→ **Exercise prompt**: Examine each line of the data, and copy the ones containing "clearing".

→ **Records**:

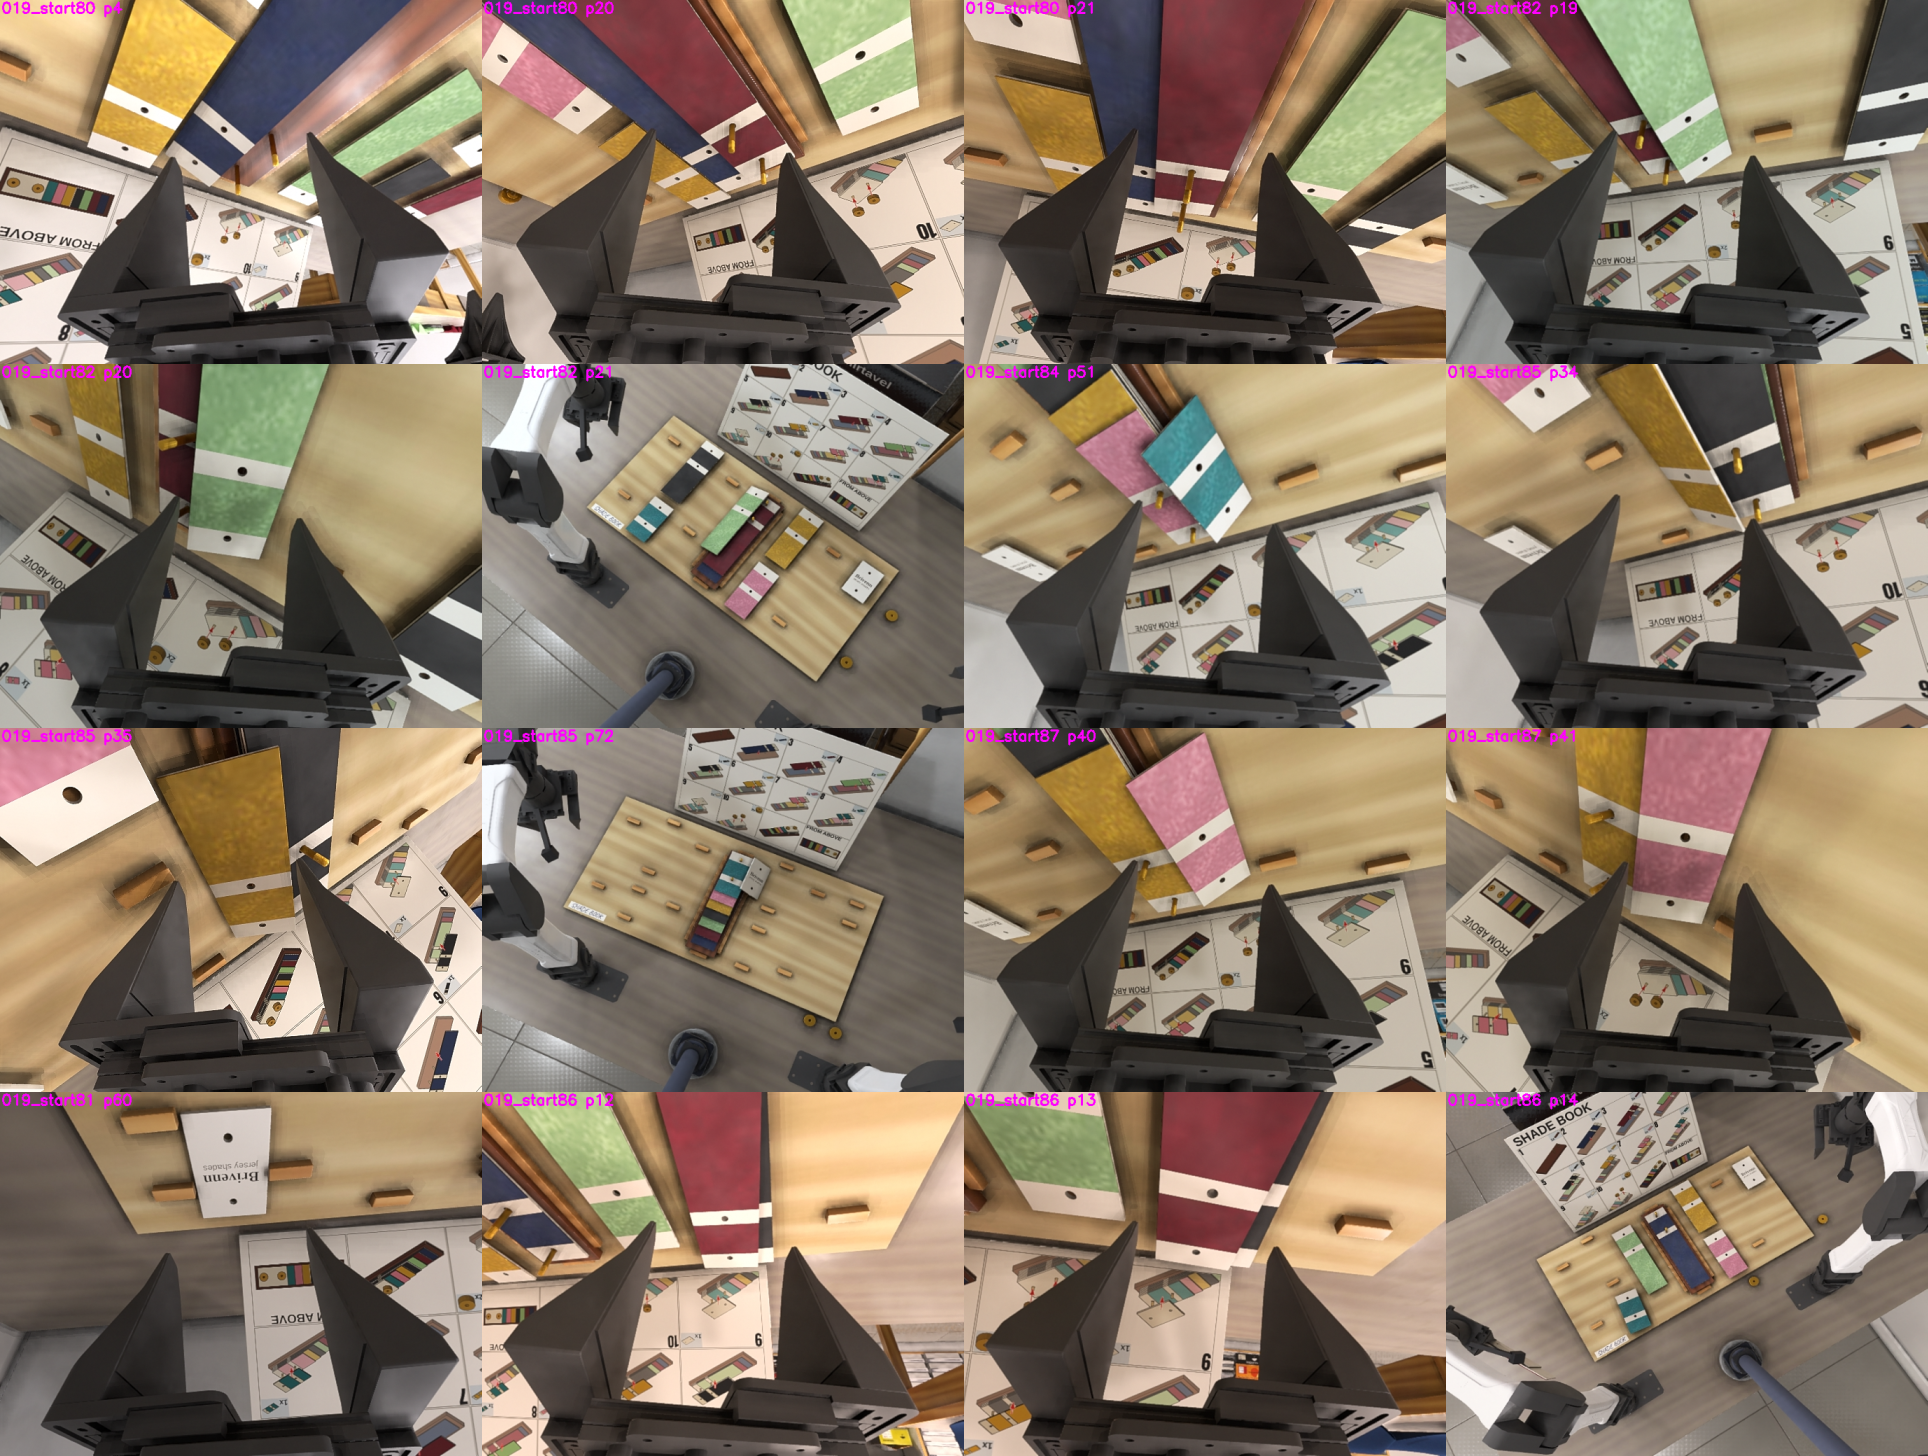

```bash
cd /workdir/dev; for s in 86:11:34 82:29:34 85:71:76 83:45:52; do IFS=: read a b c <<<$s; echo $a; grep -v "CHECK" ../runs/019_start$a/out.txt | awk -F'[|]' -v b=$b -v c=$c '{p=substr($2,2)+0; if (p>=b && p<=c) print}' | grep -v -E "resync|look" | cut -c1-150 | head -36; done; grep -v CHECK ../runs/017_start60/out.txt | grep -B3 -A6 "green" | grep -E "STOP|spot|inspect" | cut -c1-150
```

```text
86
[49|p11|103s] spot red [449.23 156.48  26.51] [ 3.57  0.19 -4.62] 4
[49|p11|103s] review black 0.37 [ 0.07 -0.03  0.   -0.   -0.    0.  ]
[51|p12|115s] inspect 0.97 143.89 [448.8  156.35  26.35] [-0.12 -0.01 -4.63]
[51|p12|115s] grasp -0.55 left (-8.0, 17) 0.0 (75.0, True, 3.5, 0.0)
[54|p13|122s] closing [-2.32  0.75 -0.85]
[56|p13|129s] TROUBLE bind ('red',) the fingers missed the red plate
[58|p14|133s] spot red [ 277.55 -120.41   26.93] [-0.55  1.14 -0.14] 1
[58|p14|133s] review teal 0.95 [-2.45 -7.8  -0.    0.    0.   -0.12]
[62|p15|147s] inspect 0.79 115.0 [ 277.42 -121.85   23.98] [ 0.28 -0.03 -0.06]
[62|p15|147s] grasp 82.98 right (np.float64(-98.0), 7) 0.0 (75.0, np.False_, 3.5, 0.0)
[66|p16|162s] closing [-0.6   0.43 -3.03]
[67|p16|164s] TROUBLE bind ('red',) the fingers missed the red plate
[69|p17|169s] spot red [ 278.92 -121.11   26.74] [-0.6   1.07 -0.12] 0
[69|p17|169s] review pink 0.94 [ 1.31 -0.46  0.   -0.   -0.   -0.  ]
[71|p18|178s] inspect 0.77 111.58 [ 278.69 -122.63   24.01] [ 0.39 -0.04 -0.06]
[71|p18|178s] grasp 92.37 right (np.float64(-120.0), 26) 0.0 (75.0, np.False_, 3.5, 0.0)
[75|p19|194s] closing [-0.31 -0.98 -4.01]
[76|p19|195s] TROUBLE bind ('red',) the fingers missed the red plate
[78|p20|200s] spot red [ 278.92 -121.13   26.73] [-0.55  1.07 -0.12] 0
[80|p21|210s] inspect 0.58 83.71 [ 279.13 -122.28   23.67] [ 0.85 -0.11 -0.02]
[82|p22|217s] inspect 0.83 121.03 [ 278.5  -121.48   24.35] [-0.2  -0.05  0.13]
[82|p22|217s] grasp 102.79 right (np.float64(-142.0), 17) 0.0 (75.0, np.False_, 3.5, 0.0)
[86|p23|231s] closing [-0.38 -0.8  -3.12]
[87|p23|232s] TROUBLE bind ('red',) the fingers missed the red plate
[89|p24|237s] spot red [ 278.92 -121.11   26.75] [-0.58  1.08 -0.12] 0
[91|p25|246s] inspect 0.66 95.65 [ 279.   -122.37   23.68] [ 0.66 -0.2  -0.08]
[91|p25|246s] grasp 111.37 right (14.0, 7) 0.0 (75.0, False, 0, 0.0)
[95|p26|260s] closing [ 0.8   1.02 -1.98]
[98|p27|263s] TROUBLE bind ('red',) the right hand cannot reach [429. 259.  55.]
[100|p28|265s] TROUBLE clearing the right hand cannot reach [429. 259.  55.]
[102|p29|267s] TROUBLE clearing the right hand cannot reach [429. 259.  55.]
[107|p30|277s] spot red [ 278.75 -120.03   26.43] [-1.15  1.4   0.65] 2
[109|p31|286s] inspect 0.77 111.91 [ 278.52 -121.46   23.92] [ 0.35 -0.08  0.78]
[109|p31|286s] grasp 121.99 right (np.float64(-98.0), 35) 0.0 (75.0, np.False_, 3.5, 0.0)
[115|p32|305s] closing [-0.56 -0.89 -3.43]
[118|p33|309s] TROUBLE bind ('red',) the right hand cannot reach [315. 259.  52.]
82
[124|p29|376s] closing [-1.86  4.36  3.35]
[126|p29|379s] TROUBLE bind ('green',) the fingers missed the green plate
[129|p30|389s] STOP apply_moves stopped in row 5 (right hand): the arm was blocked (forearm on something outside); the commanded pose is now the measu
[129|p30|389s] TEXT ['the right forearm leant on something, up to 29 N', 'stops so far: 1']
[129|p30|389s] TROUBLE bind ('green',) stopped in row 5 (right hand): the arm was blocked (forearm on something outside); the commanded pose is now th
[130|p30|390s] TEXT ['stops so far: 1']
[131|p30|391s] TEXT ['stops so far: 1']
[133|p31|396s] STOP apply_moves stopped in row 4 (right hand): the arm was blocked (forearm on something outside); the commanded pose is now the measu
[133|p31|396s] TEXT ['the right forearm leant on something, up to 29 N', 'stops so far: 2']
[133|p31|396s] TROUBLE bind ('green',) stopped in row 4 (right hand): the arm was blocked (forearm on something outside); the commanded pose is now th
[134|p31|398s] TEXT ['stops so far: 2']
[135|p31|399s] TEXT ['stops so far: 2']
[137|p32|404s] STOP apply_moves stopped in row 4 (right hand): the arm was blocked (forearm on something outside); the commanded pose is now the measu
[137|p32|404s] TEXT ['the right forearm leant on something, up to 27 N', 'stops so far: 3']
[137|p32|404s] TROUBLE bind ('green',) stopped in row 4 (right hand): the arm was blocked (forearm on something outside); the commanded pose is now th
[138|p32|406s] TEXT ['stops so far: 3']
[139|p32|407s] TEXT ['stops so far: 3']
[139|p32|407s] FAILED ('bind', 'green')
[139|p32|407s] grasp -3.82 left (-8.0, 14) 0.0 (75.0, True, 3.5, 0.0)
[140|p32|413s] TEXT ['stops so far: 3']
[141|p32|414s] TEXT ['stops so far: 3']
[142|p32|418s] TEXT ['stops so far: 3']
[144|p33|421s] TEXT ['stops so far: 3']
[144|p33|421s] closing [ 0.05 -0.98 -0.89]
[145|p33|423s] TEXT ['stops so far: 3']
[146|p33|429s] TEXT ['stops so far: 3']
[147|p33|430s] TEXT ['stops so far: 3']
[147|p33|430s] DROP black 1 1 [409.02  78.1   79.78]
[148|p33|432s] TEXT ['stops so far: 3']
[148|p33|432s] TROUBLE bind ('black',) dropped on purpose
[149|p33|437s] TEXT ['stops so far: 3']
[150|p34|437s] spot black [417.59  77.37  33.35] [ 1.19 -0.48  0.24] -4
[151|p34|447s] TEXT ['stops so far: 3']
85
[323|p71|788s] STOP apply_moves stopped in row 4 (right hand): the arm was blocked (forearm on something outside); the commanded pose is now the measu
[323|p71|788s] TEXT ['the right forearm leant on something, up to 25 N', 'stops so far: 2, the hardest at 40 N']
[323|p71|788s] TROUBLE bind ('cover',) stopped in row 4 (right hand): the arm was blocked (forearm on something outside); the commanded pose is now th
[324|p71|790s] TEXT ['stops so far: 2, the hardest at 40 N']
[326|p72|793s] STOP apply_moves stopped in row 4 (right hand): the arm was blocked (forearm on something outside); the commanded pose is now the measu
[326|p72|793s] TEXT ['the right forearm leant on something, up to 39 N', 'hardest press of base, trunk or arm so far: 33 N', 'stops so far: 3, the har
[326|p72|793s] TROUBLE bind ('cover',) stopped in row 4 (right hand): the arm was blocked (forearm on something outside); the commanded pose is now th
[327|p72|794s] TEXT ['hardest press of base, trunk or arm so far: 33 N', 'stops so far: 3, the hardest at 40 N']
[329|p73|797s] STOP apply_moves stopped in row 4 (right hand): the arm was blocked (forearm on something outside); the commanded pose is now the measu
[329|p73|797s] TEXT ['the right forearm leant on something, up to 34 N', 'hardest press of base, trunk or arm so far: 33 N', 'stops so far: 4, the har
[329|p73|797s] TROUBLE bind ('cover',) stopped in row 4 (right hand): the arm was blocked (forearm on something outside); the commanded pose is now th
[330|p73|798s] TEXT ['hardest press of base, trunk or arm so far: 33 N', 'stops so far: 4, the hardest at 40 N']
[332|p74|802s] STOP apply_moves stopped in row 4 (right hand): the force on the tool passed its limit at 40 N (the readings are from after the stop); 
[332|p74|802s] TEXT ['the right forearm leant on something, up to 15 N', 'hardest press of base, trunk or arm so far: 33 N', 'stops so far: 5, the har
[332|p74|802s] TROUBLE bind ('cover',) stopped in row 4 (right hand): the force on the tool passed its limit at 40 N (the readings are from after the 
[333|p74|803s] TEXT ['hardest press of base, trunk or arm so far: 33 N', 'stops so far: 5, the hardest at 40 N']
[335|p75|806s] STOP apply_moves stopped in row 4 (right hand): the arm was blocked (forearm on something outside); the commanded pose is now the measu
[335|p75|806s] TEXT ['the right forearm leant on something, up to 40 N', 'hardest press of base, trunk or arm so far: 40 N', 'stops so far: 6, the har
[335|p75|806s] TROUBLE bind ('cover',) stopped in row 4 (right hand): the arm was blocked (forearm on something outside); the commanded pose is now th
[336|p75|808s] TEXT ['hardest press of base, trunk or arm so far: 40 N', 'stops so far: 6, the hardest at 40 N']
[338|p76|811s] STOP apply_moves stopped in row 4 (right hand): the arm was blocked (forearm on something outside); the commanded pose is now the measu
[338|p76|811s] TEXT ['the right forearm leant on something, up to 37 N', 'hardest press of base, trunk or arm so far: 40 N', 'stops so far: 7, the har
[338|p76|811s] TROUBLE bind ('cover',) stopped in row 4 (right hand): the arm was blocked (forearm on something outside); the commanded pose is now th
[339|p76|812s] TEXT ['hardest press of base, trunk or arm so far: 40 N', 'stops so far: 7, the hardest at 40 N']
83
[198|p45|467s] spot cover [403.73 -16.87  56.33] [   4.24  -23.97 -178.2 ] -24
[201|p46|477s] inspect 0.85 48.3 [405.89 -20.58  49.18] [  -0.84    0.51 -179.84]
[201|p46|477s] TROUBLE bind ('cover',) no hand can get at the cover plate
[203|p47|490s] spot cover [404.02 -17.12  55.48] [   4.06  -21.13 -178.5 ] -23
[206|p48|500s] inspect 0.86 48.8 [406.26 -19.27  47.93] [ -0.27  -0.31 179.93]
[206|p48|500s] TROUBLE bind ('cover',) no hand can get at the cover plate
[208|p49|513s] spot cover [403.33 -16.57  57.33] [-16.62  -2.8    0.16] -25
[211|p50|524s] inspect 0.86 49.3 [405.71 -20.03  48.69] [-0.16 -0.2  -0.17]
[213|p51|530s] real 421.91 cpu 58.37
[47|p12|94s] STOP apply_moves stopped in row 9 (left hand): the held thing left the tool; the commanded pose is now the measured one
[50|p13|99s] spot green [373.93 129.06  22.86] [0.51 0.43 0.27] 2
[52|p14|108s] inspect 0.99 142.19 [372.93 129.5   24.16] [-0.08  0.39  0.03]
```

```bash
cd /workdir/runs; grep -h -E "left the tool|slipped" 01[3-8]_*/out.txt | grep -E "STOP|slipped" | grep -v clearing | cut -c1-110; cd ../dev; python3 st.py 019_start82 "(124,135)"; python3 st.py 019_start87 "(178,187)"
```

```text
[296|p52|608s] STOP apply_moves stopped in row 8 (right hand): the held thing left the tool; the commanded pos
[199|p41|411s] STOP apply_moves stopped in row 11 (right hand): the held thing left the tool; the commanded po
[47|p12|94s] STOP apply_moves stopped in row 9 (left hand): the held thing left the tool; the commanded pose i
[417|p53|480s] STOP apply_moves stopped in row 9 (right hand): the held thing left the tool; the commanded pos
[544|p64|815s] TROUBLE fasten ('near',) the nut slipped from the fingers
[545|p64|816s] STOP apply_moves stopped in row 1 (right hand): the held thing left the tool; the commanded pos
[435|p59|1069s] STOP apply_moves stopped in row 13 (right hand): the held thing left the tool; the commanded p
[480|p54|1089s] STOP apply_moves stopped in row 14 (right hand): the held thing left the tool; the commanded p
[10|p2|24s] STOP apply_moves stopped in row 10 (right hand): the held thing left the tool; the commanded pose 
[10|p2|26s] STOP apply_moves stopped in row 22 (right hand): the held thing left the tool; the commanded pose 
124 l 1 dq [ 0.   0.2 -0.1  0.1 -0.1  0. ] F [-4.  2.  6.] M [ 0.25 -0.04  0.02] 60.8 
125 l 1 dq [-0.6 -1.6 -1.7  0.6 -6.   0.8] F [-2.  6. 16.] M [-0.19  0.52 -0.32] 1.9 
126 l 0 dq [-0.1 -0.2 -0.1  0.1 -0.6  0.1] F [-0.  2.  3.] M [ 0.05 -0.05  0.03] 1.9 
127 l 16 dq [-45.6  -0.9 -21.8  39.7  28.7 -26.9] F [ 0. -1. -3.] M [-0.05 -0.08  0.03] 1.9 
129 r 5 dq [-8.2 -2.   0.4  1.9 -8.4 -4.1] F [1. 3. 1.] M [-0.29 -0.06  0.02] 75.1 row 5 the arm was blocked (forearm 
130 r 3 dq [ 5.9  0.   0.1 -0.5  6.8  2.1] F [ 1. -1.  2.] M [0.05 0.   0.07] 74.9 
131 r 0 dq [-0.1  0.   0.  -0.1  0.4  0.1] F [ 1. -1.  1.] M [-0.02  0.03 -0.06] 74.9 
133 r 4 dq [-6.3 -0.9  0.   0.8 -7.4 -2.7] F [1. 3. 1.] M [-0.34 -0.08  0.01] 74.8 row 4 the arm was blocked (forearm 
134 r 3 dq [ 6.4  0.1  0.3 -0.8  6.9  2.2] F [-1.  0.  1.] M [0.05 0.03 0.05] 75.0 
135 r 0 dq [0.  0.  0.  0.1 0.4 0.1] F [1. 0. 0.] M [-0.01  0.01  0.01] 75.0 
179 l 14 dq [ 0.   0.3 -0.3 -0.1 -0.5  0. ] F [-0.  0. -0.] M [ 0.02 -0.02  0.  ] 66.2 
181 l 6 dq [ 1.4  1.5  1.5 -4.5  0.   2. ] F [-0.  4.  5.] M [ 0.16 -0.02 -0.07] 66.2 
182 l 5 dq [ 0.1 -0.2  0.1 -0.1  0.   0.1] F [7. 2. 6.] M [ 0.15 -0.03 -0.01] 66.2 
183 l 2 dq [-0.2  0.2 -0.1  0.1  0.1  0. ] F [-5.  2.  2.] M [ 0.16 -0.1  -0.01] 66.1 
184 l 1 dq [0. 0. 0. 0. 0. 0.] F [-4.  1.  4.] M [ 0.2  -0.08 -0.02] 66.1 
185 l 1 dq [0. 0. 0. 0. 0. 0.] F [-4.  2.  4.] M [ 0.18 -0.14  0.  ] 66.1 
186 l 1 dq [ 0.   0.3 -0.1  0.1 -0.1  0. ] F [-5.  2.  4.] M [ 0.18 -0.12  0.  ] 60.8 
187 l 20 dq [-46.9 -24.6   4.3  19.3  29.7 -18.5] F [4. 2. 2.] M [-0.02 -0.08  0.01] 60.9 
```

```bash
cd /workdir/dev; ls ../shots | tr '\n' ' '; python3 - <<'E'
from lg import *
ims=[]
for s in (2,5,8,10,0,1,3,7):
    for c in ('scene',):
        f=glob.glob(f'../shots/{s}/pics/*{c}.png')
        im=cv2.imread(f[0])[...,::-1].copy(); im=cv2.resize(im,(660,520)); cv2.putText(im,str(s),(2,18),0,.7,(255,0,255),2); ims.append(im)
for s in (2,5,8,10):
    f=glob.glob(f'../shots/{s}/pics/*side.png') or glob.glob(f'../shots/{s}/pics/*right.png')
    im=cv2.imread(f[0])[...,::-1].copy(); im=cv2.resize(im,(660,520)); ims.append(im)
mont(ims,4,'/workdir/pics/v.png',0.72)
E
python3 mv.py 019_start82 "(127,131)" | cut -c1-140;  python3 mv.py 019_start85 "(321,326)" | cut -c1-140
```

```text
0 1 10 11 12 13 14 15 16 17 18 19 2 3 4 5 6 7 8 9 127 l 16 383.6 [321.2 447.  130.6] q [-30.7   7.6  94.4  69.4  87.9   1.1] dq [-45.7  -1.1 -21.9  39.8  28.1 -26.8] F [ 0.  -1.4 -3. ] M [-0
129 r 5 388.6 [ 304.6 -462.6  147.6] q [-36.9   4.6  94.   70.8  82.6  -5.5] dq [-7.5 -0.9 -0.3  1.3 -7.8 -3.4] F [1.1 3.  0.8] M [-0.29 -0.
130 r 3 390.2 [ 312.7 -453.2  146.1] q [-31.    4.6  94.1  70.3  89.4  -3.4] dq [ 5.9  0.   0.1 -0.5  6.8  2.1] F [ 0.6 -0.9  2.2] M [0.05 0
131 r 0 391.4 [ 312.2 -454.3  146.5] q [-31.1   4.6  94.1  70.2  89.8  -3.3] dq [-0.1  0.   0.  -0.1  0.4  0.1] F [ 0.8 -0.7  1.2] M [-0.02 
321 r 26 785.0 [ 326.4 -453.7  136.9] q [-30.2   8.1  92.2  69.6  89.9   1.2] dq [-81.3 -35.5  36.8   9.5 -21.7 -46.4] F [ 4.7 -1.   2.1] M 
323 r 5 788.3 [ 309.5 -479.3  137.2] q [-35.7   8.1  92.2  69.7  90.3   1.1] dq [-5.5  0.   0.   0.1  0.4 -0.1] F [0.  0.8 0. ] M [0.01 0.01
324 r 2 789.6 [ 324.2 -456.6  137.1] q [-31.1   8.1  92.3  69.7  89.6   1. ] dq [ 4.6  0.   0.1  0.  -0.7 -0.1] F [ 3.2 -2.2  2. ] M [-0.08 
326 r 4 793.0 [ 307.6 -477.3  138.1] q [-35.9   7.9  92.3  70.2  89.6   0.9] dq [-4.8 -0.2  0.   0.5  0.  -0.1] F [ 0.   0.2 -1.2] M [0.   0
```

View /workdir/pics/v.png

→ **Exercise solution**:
[100|p28|265s] TROUBLE clearing the right hand cannot reach [429. 259.  55.]
[102|p29|267s] TROUBLE clearing the right hand cannot reach [429. 259.  55.]
cd /workdir/runs; grep -h -E "left the tool|slipped" 01[3-8]_*/out.txt | grep -E "STOP|slipped" | grep -v clearing | cut -c1-110; cd ../dev; python3 st.py 019_start82 "(124,135)"; python3 st.py 019_start87 "(178,187)"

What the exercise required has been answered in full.